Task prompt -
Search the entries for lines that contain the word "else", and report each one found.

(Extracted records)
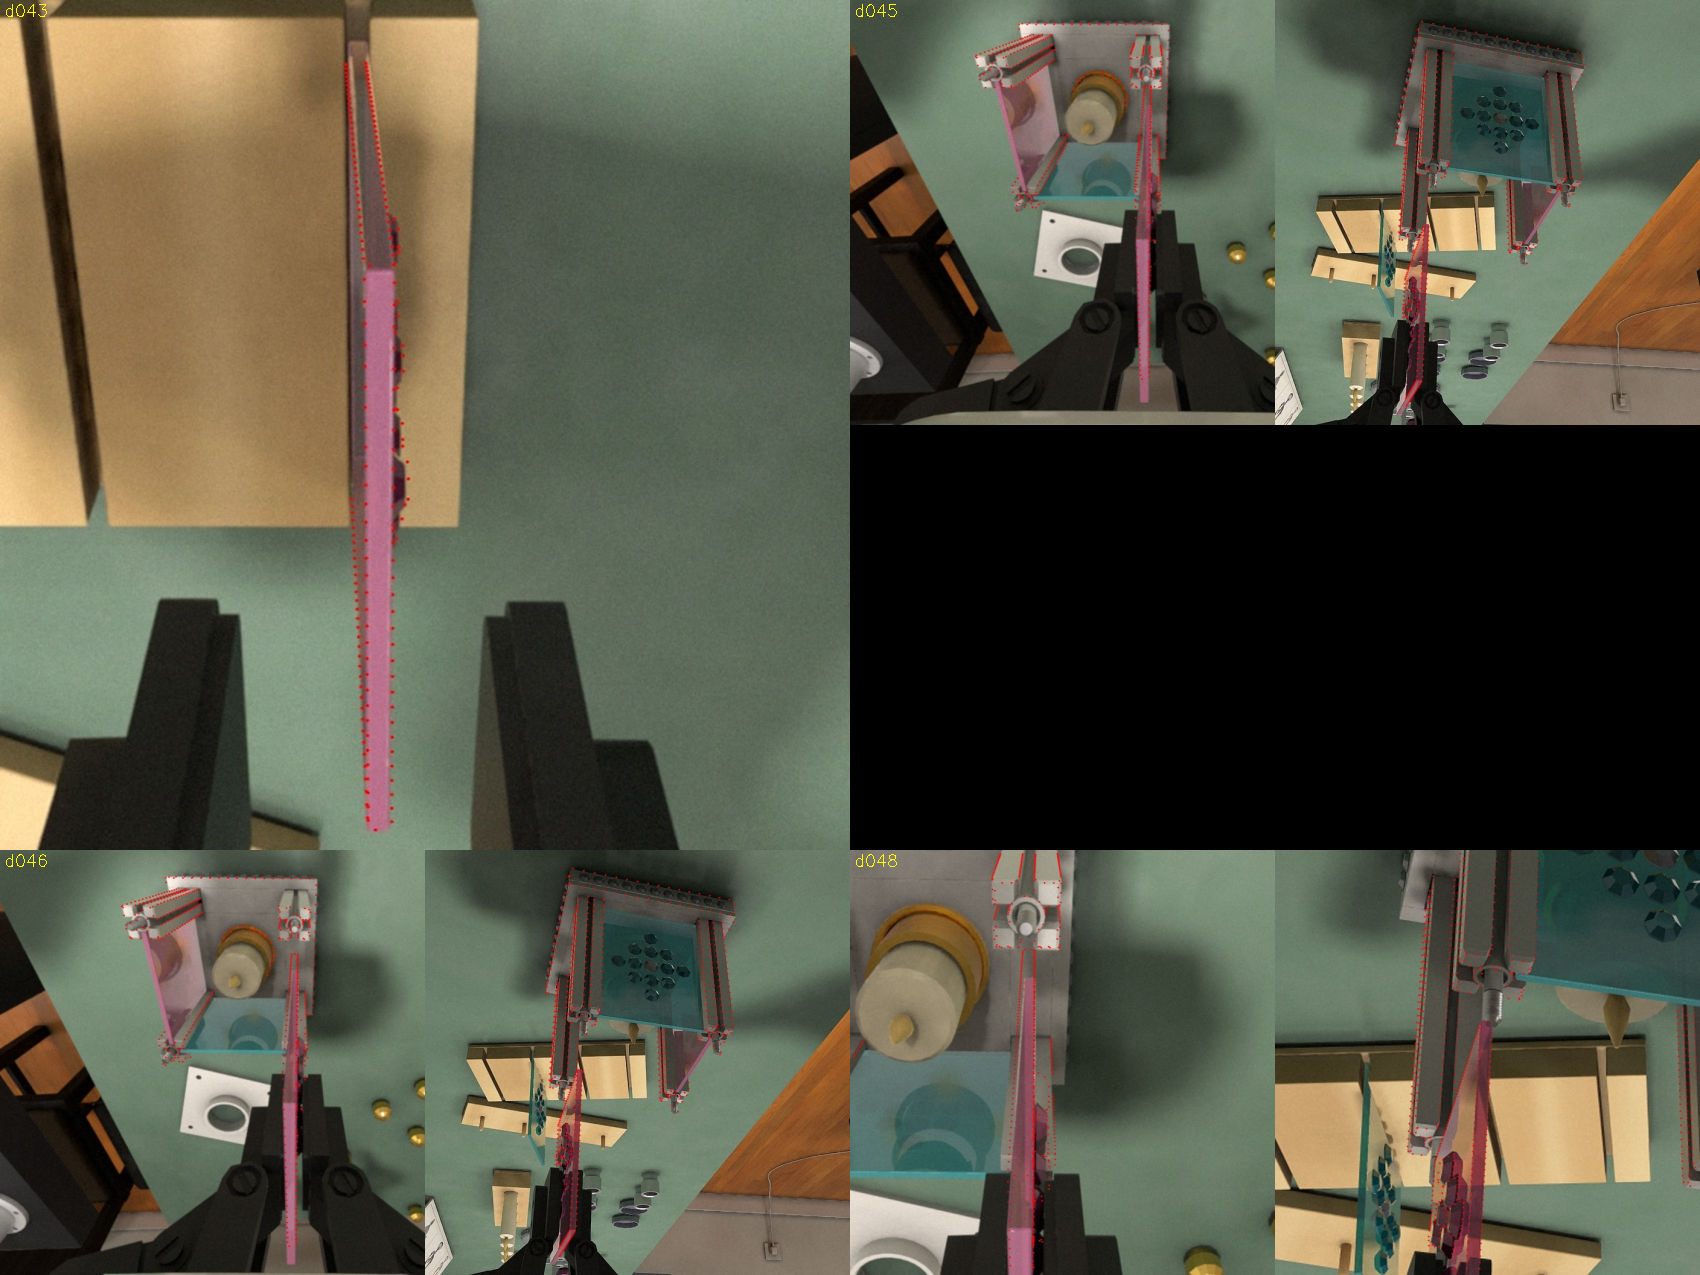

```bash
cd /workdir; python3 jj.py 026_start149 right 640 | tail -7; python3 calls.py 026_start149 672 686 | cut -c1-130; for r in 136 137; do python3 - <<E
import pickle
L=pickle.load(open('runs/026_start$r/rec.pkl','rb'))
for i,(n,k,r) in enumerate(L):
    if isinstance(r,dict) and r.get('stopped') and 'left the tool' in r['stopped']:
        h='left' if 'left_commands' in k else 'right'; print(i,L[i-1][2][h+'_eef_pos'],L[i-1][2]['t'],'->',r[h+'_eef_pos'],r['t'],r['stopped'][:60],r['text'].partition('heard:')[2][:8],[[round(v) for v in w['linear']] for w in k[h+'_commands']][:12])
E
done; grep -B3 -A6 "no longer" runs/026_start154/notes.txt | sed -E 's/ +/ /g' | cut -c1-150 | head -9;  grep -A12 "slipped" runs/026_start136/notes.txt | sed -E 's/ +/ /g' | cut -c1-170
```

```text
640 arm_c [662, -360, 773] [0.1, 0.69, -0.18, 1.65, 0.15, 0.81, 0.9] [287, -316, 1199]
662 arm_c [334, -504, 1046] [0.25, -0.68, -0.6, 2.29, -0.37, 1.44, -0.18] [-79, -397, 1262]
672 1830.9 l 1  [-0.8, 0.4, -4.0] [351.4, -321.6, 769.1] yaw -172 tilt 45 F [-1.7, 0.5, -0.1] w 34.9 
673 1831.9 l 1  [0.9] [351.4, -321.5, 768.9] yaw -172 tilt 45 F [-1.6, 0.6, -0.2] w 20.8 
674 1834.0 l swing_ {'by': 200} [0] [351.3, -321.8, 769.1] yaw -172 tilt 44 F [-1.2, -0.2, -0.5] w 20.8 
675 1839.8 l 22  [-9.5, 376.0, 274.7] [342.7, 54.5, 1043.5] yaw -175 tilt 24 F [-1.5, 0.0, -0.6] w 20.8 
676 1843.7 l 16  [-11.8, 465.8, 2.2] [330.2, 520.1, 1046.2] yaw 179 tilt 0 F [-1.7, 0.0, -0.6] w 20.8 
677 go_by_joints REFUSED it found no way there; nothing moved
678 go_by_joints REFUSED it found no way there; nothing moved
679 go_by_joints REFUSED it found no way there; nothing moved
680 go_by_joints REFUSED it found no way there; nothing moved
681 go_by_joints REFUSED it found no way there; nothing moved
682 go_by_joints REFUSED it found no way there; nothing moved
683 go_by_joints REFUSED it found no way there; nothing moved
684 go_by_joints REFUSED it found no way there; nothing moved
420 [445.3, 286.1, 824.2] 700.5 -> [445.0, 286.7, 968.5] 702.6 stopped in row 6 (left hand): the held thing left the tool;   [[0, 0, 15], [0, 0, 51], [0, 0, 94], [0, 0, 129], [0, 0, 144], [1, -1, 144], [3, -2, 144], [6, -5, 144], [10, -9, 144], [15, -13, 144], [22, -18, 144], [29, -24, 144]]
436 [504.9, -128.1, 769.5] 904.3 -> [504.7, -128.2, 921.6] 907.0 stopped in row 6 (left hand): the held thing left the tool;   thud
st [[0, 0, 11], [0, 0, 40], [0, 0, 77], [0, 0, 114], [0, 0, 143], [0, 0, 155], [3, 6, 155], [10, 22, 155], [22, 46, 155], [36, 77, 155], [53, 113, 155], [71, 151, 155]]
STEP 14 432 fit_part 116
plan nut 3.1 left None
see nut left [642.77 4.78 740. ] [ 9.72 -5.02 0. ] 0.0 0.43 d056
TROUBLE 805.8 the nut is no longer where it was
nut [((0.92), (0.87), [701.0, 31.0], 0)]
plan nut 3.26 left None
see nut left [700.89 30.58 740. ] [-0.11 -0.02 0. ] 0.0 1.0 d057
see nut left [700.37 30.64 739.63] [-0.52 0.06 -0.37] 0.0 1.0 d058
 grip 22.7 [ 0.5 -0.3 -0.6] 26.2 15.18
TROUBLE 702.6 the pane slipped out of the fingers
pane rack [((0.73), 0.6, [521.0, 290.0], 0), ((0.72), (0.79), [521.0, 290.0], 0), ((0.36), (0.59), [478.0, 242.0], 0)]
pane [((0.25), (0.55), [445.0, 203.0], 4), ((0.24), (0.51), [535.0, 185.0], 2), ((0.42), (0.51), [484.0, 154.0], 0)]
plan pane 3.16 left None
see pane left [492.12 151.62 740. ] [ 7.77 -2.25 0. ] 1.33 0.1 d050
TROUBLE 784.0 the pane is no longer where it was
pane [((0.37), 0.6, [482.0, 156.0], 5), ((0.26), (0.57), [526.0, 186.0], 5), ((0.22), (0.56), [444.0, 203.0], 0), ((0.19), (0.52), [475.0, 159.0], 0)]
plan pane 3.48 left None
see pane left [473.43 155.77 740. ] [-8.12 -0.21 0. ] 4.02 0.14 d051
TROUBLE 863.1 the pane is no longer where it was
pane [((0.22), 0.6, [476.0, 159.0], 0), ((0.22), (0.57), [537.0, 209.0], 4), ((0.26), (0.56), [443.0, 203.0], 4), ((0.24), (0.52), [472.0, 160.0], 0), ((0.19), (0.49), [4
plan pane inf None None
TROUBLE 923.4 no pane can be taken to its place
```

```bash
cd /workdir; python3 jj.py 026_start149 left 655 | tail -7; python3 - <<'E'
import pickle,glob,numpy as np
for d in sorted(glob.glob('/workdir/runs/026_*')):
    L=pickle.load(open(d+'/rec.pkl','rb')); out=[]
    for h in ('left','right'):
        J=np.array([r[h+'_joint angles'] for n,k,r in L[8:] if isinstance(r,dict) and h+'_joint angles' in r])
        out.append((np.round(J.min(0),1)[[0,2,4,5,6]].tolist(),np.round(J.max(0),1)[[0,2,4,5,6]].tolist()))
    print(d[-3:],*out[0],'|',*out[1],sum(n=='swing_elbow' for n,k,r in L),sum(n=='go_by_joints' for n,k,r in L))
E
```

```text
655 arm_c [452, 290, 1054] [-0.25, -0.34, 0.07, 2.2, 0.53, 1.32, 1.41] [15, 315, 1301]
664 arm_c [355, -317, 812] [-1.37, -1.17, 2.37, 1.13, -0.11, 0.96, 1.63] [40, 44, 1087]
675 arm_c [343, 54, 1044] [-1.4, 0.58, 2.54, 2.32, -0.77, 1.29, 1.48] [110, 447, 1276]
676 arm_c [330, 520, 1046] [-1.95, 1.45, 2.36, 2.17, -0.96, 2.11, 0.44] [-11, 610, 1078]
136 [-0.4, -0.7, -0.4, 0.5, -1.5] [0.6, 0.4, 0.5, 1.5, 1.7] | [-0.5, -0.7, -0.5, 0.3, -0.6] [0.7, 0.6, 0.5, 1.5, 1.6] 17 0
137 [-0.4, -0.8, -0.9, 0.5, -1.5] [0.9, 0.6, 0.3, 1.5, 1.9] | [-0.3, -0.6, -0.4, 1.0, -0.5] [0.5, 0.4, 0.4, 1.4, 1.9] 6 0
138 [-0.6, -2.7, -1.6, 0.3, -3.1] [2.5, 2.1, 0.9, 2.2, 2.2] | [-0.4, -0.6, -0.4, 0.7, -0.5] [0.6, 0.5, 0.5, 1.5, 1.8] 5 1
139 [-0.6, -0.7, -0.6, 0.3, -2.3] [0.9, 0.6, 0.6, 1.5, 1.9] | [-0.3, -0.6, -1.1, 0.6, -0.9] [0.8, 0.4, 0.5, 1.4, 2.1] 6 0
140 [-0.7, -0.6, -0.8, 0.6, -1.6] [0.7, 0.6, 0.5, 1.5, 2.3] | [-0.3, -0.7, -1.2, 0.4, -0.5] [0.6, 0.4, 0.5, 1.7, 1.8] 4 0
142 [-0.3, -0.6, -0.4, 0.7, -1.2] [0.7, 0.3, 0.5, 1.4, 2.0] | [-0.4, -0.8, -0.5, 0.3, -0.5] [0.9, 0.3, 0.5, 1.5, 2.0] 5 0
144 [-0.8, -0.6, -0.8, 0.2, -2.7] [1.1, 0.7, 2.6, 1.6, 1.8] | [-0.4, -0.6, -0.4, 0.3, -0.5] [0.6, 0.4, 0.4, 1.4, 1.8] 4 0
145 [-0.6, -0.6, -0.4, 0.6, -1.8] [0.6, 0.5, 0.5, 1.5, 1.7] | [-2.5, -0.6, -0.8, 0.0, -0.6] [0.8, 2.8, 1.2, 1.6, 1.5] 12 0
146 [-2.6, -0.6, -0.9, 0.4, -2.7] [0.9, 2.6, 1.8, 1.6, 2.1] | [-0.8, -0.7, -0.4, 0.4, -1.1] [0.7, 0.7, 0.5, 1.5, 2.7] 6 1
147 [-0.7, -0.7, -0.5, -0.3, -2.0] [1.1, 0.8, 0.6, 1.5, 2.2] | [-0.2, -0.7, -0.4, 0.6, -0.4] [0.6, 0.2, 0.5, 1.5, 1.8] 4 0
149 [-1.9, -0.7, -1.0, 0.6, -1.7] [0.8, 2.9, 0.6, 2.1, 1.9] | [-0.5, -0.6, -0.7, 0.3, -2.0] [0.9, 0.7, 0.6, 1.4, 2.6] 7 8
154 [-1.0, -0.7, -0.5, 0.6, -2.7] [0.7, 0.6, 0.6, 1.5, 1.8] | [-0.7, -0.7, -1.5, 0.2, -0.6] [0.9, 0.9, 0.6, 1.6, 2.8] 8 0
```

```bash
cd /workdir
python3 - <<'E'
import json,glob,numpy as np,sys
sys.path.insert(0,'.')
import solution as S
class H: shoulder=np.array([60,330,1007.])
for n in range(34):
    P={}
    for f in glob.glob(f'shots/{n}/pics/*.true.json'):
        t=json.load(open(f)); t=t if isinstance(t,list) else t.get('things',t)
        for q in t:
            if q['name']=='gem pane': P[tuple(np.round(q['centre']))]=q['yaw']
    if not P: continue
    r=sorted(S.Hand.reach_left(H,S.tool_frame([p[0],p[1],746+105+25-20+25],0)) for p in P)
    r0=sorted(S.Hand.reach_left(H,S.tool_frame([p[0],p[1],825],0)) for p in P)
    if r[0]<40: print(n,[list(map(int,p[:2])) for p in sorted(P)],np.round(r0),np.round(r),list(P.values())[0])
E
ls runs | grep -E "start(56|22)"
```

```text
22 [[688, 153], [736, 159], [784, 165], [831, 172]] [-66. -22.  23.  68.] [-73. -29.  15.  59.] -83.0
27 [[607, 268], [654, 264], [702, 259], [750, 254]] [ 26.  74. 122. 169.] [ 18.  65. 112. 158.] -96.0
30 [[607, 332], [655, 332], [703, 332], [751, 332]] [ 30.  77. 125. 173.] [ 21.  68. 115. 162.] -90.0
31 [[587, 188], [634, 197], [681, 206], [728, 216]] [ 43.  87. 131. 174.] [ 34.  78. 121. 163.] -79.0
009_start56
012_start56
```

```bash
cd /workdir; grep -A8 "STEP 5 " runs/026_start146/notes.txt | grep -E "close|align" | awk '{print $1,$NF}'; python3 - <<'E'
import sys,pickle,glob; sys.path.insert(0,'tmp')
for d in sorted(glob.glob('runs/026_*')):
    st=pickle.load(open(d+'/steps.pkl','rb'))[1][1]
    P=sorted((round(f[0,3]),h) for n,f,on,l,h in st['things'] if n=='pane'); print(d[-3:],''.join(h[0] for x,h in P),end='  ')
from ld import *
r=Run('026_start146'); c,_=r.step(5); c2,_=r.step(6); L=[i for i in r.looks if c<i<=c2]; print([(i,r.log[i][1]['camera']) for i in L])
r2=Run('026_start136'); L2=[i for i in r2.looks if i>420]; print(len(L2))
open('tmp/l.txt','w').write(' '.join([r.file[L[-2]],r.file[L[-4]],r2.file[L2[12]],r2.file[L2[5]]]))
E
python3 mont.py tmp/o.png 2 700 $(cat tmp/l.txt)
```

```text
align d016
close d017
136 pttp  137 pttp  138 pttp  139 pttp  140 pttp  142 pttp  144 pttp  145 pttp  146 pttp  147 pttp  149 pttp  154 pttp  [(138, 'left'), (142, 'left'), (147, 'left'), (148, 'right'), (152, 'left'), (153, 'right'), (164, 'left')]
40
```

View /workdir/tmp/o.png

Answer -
        h='left' if 'left_commands' in k else 'right'; print(i,L[i-1][2][h+'_eef_pos'],L[i-1][2]['t'],'->',r[h+'_eef_pos'],r['t'],r['stopped'][:60],r['text'].partition('heard:')[2][:8],[[round(v) for v in w['linear']] for w in k[h+'_commands']][:12])
        t=json.load(open(f)); t=t if isinstance(t,list) else t.get('things',t)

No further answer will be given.